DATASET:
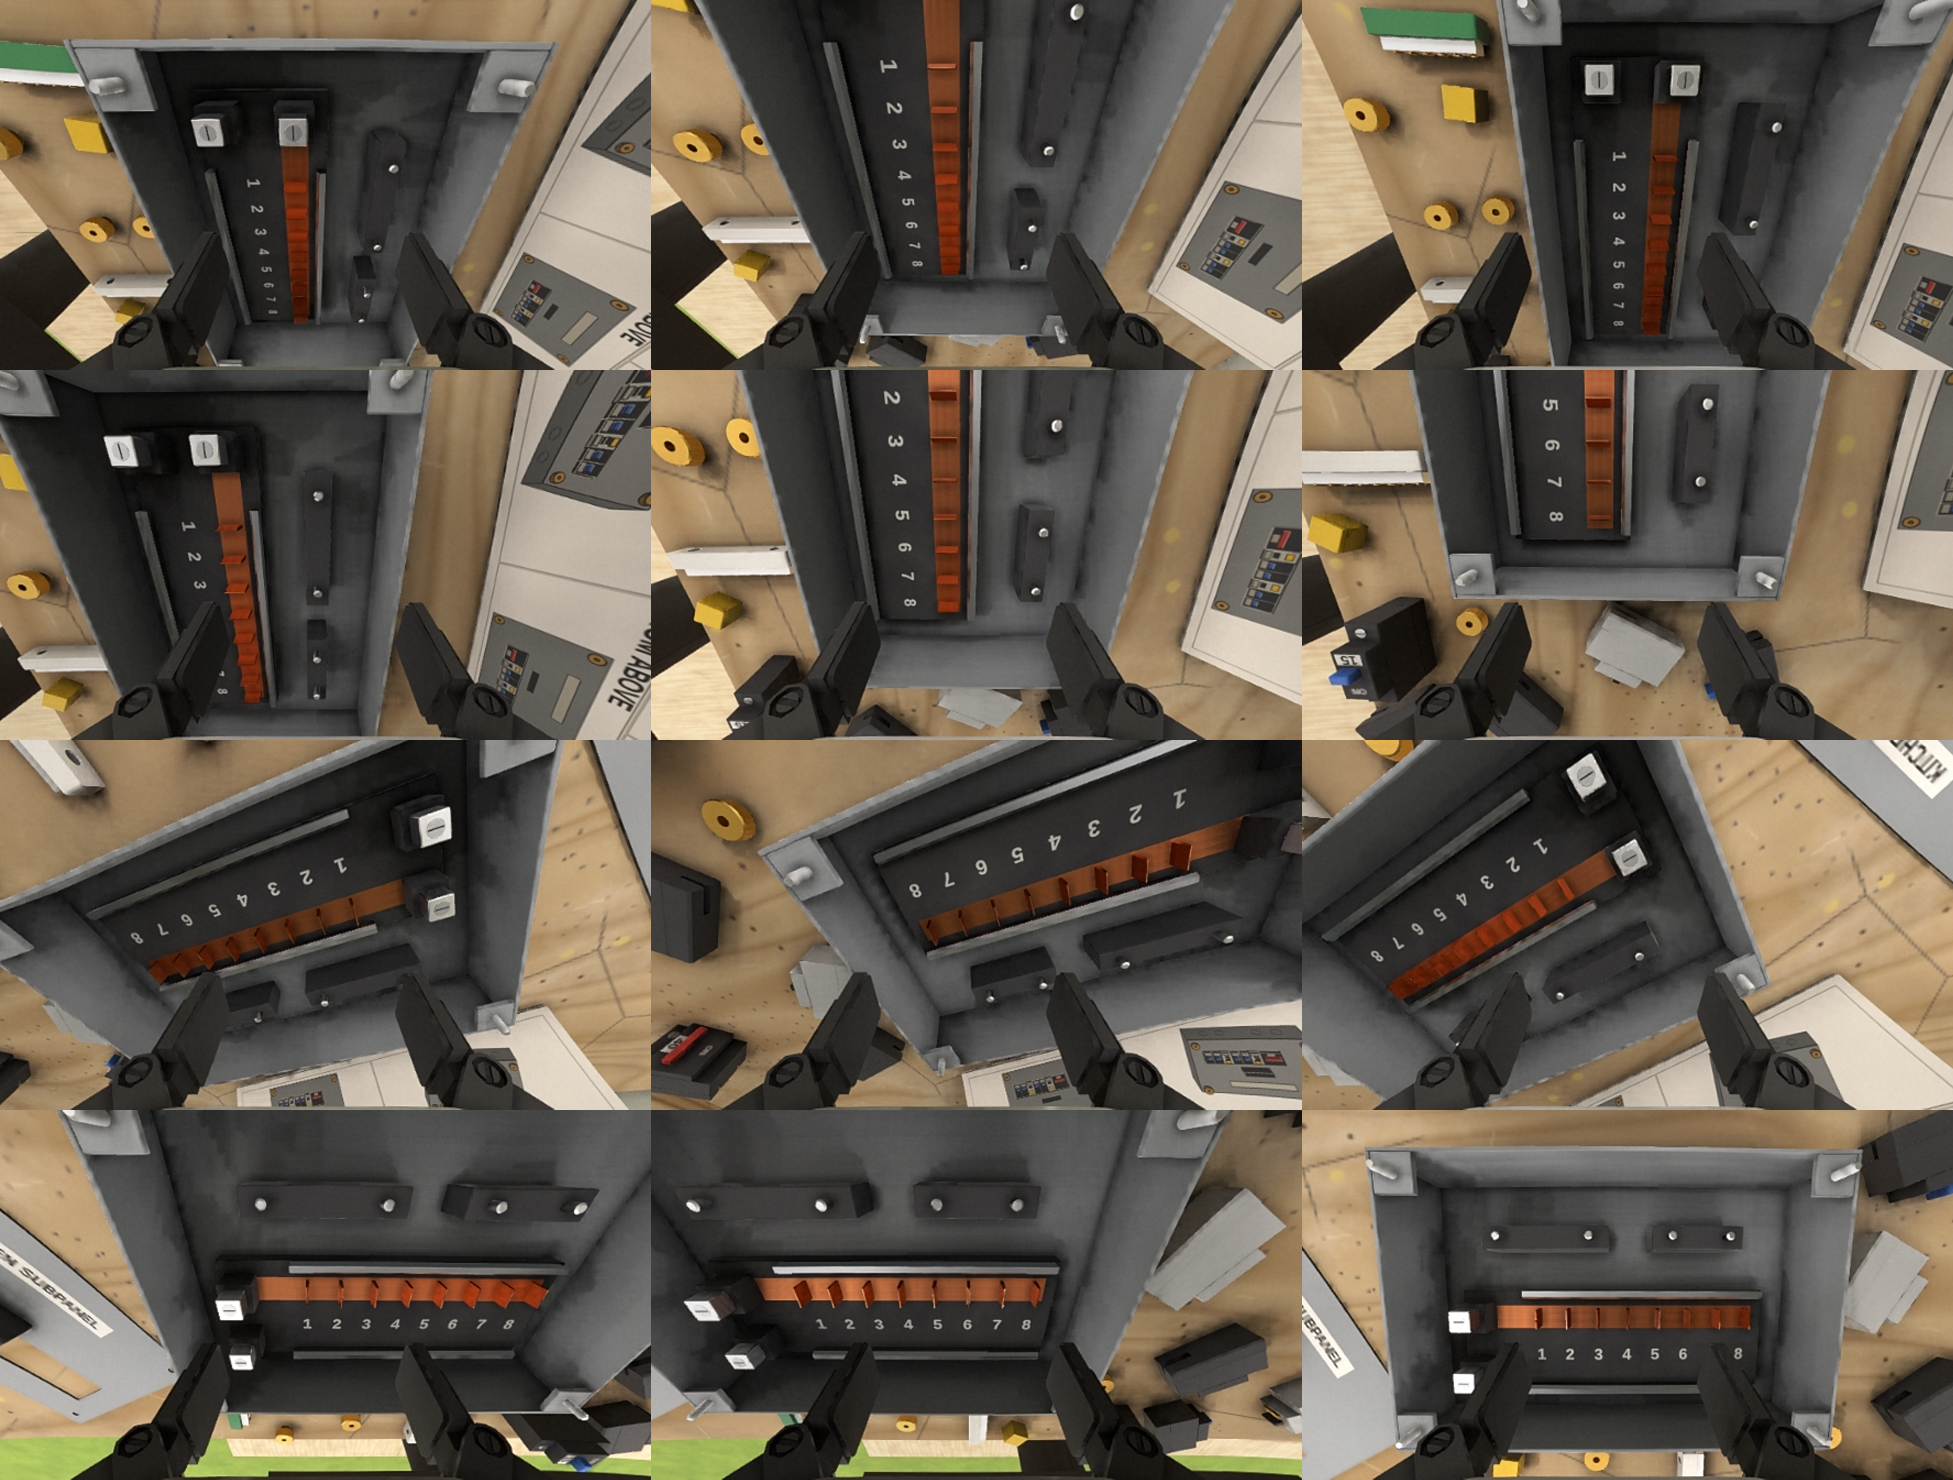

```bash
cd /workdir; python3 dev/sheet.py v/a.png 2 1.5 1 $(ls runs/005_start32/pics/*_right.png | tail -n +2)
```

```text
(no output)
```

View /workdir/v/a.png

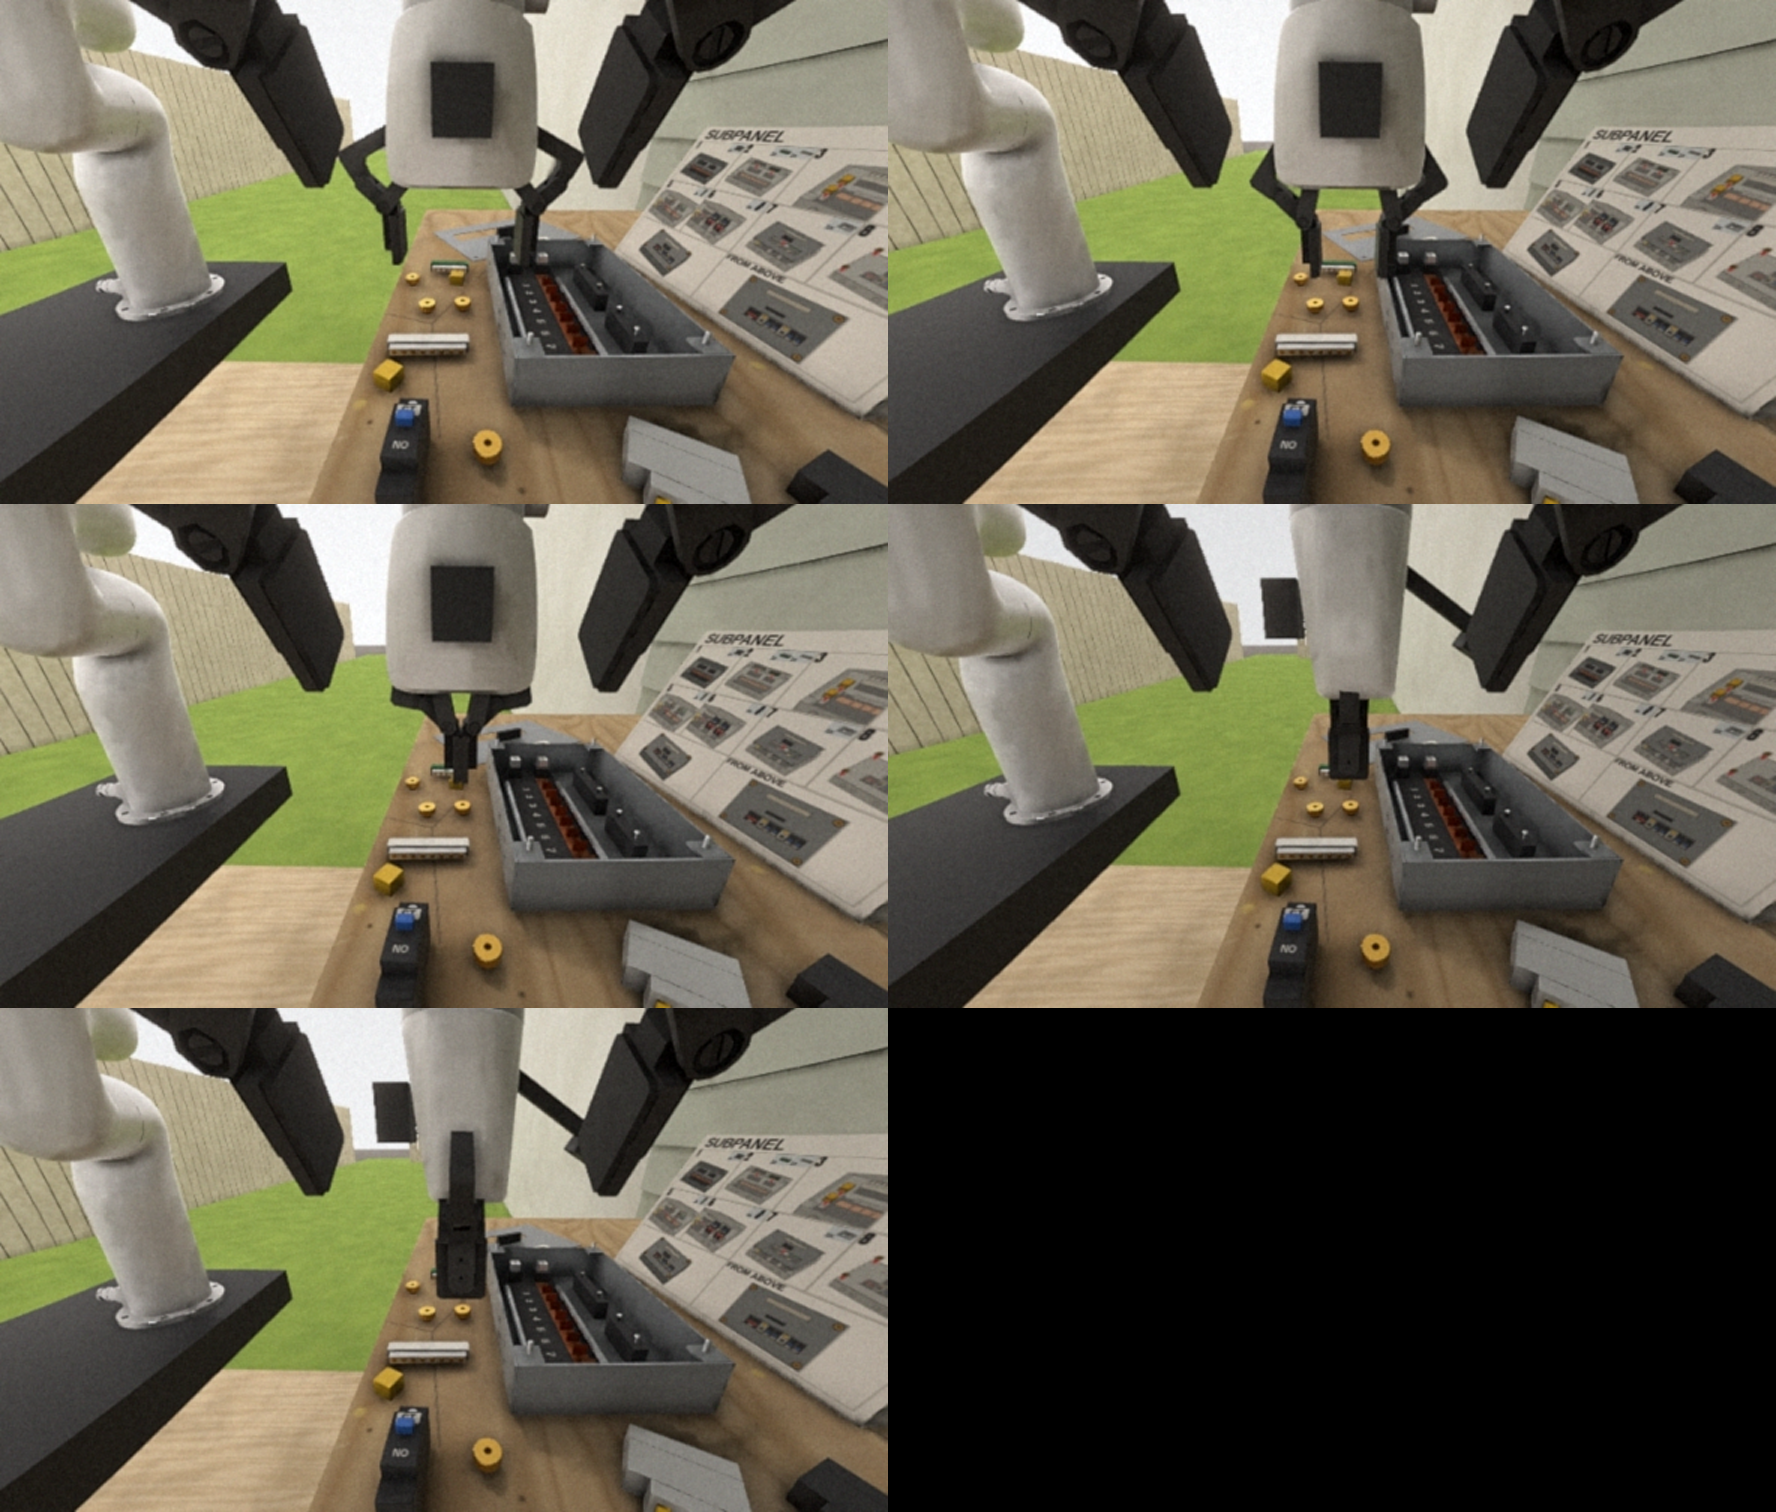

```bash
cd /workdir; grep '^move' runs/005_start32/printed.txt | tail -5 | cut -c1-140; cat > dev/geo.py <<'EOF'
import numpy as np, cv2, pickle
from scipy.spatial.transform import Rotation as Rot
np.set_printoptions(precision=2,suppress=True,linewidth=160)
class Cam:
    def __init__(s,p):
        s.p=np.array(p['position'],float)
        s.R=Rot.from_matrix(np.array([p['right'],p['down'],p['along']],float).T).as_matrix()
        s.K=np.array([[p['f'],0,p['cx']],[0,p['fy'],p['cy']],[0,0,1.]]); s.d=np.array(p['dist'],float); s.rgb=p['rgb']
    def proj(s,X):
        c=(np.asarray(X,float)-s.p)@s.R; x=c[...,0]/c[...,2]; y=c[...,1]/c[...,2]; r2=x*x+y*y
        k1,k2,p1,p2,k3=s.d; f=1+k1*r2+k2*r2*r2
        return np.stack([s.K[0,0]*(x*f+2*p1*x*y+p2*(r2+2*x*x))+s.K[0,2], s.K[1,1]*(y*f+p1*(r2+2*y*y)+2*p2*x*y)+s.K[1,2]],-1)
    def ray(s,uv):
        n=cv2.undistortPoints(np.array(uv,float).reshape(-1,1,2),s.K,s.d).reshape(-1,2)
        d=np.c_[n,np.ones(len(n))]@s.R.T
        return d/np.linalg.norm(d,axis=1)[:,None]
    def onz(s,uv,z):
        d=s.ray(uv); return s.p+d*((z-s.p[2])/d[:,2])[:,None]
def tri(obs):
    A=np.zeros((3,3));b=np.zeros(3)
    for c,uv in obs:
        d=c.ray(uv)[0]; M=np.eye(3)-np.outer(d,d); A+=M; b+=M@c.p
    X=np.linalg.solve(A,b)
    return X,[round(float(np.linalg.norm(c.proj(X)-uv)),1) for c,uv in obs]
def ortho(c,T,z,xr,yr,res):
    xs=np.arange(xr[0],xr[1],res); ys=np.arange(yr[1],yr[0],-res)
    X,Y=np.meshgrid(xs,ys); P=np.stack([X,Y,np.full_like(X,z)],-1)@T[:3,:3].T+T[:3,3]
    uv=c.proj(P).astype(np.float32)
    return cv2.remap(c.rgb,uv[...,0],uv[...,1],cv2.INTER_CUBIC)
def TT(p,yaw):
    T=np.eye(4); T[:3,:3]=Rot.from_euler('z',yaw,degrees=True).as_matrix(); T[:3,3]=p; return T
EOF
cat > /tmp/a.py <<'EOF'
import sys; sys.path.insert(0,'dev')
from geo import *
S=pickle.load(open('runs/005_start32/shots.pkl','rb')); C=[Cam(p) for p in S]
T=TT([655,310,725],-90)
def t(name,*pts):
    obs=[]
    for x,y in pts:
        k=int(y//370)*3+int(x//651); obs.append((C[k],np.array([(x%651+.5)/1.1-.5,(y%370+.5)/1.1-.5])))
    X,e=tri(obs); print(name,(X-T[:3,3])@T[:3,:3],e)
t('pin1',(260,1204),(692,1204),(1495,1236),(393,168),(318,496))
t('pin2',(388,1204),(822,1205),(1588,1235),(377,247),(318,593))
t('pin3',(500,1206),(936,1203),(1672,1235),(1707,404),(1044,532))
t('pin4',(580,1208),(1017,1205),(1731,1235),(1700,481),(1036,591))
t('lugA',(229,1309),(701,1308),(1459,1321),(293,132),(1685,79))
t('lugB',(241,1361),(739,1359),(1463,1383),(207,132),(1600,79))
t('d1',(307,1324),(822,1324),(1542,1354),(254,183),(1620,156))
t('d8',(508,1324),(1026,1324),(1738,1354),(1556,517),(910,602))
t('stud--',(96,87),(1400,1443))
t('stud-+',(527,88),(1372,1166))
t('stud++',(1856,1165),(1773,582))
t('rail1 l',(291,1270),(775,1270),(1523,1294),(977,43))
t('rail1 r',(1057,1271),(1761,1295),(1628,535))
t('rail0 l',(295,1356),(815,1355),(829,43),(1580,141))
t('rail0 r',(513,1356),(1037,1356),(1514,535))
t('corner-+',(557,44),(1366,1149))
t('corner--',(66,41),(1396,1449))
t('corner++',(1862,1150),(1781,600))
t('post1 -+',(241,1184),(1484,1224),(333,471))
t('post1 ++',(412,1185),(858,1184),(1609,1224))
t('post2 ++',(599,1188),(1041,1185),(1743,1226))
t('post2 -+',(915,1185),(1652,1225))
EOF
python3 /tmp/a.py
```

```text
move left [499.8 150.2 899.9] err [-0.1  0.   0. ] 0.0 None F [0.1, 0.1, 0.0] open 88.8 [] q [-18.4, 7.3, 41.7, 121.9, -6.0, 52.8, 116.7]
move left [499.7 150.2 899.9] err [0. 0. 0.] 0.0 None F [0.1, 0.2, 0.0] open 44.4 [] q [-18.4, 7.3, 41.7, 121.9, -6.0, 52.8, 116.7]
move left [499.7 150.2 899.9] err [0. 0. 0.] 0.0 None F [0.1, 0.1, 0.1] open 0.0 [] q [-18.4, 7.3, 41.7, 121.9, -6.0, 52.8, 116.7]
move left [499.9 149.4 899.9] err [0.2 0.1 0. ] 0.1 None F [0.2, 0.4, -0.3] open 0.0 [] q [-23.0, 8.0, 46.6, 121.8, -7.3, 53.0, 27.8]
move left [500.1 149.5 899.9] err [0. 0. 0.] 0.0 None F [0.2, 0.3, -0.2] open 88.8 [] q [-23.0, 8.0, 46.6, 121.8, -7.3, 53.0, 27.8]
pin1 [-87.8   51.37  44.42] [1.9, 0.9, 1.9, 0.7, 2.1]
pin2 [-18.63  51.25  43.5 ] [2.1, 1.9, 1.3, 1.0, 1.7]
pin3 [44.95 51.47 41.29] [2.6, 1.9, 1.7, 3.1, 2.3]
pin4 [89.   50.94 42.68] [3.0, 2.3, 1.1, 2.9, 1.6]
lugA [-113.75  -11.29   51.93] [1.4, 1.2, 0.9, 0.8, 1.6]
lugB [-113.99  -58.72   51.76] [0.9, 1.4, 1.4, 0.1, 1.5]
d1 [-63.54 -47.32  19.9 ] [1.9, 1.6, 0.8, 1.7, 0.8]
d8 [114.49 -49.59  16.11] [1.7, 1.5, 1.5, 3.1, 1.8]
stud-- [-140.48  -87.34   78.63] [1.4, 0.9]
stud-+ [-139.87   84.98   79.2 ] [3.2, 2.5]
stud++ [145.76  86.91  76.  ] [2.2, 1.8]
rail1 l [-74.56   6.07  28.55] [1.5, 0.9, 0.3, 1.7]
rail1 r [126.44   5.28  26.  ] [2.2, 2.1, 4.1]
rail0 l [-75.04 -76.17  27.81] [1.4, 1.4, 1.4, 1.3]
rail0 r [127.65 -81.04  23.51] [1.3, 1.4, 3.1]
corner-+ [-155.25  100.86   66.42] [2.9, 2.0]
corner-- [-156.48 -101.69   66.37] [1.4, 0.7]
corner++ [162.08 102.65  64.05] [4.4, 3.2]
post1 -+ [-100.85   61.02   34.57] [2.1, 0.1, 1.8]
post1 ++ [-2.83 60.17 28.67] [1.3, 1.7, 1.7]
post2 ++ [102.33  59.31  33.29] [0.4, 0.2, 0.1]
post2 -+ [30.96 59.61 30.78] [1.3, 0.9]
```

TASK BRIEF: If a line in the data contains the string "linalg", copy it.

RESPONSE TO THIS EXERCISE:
        return d/np.linalg.norm(d,axis=1)[:,None]
    X=np.linalg.solve(A,b)
    return X,[round(float(np.linalg.norm(c.proj(X)-uv)),1) for c,uv in obs]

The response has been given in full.